Ce mécanisme vital, l'Occident lui a donné une portée métaphysique, éthique, politique, esthétique,
en l'utilisant au profit de sa vision totalisatrice et vectorielle d'un inonde
conçu comme orienté du négatif au positif. Le laid se mit alors à fonctionner
dans le couple beau-laid, parallèle aux couples vrai-faux, bien-mal, avec
lesquels il s'est souvent confondu. Comme le faux fut combattu par la
philosophie et la science, et le mat par la morale, le laid fut banni
théoriquement de l'art. Et cela non seulement dans les œuvres mineures
(quotidiennes), où le beau a pour mission d'assurer la régulation et la
complaisance organiques de l'utilisateur, mais aussi dans les oeuvres majeures,
se proposant une culmination.
Il y eut des dissidences dans ce concert : à beaucoup d'hommes de la Renaissance, comme à
Sade, la puissance et l'originalité parfois monstrueuses de la nature
paraissaient plus essentielles que son équilibre ; et l'esthétique de Kant
commence d'être inquiétée par le sublime. Mais il a fallu le romantisme, et en particulier
la Préface de Cromwell, pour que « le difforme, le laid, le grotesque » soient
reconnus comme des facteurs positifs de la création, et pas seulement comme un
donné rétif à transfigurer (à la manière dont Dieu transfigure le péché chez
Bossuet).
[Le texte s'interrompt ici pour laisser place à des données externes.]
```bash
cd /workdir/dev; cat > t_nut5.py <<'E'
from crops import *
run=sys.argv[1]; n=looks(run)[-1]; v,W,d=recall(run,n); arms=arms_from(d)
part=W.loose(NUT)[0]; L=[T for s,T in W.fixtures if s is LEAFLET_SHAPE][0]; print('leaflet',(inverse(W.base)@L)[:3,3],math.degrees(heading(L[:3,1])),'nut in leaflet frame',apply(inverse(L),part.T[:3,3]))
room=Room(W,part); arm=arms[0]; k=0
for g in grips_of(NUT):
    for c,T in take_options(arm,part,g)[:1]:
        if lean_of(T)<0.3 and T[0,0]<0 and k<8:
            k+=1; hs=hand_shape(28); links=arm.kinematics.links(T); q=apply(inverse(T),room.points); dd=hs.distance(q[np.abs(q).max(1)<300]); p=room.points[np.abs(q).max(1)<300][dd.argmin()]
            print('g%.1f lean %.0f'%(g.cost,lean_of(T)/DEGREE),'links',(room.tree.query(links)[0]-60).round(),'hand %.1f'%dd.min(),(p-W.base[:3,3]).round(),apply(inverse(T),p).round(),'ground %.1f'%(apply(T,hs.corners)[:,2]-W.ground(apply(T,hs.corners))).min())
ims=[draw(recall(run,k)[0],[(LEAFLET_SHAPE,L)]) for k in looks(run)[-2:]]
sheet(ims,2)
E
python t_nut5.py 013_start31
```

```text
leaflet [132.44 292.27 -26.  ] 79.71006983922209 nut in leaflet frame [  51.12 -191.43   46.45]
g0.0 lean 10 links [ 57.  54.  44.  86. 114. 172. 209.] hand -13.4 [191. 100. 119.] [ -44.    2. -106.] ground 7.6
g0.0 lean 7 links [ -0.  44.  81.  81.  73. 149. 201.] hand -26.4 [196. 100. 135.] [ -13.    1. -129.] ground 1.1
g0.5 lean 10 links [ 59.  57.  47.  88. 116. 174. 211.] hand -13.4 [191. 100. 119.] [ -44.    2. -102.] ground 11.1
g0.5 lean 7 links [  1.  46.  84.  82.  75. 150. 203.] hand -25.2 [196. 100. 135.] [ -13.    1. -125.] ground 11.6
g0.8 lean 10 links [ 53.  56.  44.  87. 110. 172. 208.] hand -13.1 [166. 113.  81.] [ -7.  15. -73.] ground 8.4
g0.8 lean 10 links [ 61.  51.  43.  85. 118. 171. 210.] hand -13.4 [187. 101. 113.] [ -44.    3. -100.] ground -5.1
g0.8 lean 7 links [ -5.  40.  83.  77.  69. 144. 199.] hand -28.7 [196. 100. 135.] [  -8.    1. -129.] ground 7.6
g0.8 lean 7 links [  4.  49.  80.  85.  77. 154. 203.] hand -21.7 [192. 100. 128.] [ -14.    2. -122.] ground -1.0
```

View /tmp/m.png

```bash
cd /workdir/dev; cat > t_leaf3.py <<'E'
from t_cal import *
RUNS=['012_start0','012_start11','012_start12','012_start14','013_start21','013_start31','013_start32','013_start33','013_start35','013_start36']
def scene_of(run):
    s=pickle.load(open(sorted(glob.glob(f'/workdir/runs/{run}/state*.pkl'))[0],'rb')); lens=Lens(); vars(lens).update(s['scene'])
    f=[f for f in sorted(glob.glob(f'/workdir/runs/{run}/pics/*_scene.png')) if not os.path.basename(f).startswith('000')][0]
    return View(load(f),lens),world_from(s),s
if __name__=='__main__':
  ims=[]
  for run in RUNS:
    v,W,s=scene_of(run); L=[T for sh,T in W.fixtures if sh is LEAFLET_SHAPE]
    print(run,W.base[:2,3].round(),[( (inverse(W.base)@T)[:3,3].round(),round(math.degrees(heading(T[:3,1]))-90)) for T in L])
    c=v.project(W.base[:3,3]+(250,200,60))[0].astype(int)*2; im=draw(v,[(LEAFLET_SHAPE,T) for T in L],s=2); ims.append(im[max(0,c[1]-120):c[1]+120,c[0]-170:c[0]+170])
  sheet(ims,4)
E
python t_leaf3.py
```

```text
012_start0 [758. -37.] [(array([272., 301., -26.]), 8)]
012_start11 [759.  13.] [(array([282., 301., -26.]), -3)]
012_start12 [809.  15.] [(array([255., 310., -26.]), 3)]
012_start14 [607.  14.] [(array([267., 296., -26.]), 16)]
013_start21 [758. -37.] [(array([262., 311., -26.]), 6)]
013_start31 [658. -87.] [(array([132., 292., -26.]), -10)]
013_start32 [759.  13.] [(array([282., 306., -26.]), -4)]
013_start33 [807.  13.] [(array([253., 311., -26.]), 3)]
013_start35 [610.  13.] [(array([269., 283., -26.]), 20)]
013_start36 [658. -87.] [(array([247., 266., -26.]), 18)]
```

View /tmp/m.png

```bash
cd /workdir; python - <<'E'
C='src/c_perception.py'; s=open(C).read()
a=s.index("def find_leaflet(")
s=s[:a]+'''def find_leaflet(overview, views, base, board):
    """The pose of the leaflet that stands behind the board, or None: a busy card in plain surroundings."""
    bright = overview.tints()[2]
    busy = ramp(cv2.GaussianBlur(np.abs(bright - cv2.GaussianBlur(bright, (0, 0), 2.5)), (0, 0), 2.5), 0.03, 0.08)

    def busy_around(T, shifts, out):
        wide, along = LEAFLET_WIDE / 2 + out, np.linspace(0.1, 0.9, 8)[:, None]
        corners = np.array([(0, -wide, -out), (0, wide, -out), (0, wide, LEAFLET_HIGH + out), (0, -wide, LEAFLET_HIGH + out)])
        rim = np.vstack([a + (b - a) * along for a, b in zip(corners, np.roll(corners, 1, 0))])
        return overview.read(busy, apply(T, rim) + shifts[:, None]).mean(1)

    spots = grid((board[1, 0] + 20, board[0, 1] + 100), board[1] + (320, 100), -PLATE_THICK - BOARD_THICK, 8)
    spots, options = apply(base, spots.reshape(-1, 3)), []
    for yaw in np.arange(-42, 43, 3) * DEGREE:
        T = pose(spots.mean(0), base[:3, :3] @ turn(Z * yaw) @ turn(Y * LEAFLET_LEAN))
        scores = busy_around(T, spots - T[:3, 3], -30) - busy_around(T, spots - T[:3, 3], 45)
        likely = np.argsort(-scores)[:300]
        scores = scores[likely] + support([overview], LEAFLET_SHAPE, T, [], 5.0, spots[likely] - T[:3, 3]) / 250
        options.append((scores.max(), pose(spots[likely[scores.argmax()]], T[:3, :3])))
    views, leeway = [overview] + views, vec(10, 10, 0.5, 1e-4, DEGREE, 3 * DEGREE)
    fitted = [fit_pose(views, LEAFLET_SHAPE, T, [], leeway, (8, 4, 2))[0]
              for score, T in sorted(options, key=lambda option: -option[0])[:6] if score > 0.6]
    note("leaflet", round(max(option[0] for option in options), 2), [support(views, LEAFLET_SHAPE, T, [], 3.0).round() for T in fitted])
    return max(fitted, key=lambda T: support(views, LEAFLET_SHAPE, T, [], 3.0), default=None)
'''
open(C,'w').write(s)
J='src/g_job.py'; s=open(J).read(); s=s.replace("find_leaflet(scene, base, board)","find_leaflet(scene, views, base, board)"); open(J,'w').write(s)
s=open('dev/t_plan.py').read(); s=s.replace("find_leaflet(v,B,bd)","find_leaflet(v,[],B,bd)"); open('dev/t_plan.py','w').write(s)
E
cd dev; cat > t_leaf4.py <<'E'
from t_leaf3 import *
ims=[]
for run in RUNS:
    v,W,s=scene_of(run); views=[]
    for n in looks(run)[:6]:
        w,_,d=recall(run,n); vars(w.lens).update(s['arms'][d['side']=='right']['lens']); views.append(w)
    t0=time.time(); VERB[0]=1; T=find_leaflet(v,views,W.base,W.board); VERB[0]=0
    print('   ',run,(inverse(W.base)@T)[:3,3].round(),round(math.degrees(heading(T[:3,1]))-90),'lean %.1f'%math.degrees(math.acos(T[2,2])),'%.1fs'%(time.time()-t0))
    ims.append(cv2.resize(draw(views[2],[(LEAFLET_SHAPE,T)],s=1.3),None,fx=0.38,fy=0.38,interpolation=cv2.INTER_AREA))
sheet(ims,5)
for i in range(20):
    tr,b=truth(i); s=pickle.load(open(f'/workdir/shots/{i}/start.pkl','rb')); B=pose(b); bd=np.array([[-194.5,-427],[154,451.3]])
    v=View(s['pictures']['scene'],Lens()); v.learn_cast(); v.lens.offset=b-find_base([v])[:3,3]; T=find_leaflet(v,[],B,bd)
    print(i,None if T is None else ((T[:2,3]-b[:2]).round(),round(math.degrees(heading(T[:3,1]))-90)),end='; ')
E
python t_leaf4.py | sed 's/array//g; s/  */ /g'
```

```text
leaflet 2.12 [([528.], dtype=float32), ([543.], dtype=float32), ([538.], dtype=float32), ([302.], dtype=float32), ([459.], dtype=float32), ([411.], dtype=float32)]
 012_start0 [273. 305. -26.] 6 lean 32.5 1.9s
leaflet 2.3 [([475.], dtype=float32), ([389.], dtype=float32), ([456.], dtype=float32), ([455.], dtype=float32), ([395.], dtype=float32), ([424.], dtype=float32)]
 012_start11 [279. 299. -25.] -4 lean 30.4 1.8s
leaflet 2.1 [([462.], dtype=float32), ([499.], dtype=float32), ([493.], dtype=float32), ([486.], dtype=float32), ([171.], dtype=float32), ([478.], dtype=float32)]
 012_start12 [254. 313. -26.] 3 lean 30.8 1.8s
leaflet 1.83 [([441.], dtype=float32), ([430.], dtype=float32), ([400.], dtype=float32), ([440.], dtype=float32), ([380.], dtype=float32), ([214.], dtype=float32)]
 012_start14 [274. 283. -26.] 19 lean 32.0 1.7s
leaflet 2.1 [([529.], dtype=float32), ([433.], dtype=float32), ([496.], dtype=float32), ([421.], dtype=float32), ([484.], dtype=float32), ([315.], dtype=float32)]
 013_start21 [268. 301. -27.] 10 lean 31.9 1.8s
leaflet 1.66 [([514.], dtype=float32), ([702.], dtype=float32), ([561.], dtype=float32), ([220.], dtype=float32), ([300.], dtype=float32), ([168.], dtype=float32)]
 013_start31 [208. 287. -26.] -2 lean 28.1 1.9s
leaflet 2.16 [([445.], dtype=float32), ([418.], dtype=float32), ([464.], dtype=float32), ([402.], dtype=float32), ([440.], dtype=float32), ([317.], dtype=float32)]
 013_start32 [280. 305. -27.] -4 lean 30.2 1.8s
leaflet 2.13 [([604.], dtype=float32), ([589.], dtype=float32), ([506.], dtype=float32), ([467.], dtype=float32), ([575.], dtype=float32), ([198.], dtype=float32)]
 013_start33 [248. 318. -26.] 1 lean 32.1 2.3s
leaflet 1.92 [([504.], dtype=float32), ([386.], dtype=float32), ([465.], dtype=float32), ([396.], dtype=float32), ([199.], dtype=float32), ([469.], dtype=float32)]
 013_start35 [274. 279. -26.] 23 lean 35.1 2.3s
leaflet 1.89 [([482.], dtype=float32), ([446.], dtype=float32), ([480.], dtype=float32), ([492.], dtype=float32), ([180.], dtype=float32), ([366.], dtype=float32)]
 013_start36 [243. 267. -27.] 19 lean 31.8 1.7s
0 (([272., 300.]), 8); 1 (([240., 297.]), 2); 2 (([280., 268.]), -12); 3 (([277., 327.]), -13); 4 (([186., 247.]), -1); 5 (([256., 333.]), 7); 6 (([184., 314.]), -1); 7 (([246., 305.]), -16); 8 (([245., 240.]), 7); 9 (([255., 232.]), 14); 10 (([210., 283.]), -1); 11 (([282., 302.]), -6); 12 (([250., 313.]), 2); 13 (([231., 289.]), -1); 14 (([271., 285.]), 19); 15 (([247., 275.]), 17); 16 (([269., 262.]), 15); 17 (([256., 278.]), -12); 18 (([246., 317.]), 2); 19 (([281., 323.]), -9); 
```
Depuis, la théorie de l'art a pris conscience peu à peu, malgré des
résistances idéologiques tenant aux racines mêmes de l'Occident, que les œuvres
majeures, tant classiques que modernes ou exotiques, ont toujours induit leur
stupeur à partir de tensions, souvent dans les sujets traités, et
obligatoirement dans les structures perceptives mises en jeu. Enfin, la prise
de distance à l'égard de l'organicisme de l'art a été consommée quand le XXe
siècle a cessé de composer selon des formes — système régnant depuis la
Grèce —, pour élaborer ses dispositifs par éléments fonctionnels, suivant le schème de l'industrie,
justement laide en ce sens que son organicité ne répond pas fatalement à la
nôtre, ou que peut-être, étant réticulaire, elle n'est plus organique du tout.
Comme il fallait s'y attendre, ces diverses intrusions du laid dans l'art concordent aujourd'hui
avec de nouvelles options, ontologiques, politiques et morales, où les dérives
apparaissent aussi fécondes que les intégrations (parti depuis longtemps
familier aux cultures non européennes).